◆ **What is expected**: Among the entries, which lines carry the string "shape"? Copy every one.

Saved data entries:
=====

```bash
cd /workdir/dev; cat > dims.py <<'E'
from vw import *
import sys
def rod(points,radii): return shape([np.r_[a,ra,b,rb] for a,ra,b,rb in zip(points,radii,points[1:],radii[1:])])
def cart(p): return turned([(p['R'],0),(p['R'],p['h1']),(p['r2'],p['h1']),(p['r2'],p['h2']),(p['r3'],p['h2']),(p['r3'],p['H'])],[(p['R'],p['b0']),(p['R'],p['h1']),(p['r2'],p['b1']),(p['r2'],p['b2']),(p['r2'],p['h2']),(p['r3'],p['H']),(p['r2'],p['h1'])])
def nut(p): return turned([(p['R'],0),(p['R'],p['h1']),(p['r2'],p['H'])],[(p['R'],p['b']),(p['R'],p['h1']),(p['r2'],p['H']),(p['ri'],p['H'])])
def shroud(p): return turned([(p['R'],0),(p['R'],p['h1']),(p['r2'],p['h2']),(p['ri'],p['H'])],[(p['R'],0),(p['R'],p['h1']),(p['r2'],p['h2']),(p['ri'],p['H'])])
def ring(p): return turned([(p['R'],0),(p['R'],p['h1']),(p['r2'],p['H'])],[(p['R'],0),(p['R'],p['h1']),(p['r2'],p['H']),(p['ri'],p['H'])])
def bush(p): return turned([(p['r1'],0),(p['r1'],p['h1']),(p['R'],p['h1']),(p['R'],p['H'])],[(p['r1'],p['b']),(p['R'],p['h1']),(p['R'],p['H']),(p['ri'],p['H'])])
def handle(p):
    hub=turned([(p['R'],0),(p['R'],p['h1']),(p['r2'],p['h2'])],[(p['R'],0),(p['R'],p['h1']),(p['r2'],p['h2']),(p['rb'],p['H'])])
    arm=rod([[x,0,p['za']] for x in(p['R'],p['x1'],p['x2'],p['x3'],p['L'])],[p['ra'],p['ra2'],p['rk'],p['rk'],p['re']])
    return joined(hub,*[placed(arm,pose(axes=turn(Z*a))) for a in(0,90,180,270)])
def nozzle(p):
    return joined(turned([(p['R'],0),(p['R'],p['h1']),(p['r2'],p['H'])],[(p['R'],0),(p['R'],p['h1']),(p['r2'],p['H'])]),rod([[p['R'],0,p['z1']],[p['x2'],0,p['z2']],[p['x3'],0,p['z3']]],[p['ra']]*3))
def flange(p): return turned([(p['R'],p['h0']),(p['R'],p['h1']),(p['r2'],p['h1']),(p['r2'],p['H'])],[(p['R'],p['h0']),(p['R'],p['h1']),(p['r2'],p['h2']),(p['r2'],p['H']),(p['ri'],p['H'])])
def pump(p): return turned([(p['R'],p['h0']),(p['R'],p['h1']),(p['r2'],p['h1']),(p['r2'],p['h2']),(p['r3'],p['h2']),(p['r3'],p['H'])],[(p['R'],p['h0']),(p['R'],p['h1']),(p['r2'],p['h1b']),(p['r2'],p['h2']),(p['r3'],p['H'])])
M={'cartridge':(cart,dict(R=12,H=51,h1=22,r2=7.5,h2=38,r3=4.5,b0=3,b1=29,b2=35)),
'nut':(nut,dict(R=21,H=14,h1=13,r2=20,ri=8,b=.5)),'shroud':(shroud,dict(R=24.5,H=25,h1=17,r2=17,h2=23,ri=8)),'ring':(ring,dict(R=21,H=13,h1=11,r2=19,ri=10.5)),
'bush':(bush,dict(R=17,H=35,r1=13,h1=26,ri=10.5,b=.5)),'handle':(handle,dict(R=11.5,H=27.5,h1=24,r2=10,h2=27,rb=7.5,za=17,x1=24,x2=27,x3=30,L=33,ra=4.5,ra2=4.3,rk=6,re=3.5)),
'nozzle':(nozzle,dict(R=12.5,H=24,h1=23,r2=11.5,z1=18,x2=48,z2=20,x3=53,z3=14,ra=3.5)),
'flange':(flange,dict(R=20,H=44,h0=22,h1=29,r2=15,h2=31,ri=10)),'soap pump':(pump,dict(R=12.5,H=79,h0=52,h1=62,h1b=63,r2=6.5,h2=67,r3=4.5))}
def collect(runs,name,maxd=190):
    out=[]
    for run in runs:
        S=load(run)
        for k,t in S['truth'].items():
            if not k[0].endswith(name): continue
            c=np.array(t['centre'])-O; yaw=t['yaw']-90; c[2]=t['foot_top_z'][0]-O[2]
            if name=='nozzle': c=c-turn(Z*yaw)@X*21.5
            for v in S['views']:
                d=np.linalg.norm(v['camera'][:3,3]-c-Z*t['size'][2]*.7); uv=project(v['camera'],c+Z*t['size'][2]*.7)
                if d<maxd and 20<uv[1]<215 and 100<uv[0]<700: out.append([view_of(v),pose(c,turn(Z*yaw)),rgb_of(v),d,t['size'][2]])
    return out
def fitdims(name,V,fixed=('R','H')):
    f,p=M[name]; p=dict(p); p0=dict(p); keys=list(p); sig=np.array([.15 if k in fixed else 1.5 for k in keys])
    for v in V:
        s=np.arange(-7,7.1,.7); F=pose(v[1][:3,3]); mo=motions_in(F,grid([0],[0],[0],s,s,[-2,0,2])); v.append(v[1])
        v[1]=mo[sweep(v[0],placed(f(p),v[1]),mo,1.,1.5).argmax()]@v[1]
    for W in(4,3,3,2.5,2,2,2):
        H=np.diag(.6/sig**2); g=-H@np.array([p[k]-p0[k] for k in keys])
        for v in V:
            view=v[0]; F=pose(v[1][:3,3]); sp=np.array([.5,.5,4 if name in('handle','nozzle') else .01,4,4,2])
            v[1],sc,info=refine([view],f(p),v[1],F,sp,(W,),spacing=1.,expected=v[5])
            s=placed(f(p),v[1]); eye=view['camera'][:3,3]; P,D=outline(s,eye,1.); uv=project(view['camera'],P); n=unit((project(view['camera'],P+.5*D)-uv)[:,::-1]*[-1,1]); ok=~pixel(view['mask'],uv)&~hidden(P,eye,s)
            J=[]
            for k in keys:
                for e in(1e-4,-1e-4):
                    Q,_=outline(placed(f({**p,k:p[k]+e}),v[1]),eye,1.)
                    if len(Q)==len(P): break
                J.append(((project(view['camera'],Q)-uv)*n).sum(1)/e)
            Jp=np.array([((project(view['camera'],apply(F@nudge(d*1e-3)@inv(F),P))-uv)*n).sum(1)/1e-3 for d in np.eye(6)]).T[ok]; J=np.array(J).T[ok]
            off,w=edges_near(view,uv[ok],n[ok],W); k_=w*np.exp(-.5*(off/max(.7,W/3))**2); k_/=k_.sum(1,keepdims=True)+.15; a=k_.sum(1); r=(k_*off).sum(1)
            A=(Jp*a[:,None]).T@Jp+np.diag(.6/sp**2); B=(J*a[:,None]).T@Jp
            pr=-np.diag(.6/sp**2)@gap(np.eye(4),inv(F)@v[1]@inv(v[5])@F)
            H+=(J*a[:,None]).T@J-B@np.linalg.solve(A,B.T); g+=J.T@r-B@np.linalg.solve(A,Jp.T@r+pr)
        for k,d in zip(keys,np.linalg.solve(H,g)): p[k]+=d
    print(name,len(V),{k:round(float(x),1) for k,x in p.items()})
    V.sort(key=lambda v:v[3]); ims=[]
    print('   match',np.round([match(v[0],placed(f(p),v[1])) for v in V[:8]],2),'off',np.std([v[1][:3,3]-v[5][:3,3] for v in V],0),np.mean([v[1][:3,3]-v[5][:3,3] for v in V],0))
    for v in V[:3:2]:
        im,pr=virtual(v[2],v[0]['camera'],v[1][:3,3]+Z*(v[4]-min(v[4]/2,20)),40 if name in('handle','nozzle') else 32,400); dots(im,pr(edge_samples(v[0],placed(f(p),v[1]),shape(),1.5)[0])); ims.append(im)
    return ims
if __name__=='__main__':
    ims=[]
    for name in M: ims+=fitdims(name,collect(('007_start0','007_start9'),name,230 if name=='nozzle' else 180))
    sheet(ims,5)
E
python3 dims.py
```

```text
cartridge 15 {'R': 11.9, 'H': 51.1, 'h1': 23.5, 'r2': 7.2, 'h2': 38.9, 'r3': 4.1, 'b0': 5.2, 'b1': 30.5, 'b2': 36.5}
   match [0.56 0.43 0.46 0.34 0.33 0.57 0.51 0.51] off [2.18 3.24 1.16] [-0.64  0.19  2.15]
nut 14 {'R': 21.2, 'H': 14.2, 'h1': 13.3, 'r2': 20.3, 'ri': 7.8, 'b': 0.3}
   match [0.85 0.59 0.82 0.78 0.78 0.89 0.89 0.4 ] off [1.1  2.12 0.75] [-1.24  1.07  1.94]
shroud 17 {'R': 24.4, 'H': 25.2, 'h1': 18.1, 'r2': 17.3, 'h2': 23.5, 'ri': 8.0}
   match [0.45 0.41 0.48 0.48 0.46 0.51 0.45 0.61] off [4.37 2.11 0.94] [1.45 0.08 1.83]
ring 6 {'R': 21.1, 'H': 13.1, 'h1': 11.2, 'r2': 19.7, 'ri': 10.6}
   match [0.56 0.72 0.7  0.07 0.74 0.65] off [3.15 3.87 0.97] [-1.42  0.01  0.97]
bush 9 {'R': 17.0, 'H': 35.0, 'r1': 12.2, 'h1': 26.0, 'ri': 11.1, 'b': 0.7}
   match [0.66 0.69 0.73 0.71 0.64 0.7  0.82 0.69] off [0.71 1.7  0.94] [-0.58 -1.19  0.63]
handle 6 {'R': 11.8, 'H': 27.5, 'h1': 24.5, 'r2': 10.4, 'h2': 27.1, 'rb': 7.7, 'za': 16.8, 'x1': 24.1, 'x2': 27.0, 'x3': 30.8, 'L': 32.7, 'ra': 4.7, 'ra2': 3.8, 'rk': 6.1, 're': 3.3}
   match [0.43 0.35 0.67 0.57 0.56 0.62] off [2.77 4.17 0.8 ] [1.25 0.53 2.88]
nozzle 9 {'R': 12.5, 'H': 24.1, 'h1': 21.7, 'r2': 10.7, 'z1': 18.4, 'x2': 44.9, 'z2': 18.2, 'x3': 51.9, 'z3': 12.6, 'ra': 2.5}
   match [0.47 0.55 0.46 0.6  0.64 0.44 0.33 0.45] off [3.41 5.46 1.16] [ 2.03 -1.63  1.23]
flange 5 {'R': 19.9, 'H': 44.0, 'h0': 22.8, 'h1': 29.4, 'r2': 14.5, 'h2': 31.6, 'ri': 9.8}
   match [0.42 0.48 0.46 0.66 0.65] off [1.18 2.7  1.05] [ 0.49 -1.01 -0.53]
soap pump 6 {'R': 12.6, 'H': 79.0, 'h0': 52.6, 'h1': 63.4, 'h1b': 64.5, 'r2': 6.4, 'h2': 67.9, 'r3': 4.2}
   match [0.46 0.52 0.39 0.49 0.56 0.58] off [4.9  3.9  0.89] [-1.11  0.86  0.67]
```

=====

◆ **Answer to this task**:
def rod(points,radii): return shape([np.r_[a,ra,b,rb] for a,ra,b,rb in zip(points,radii,points[1:],radii[1:])])
        im,pr=virtual(v[2],v[0]['camera'],v[1][:3,3]+Z*(v[4]-min(v[4]/2,20)),40 if name in('handle','nozzle') else 32,400); dots(im,pr(edge_samples(v[0],placed(f(p),v[1]),shape(),1.5)[0])); ims.append(im)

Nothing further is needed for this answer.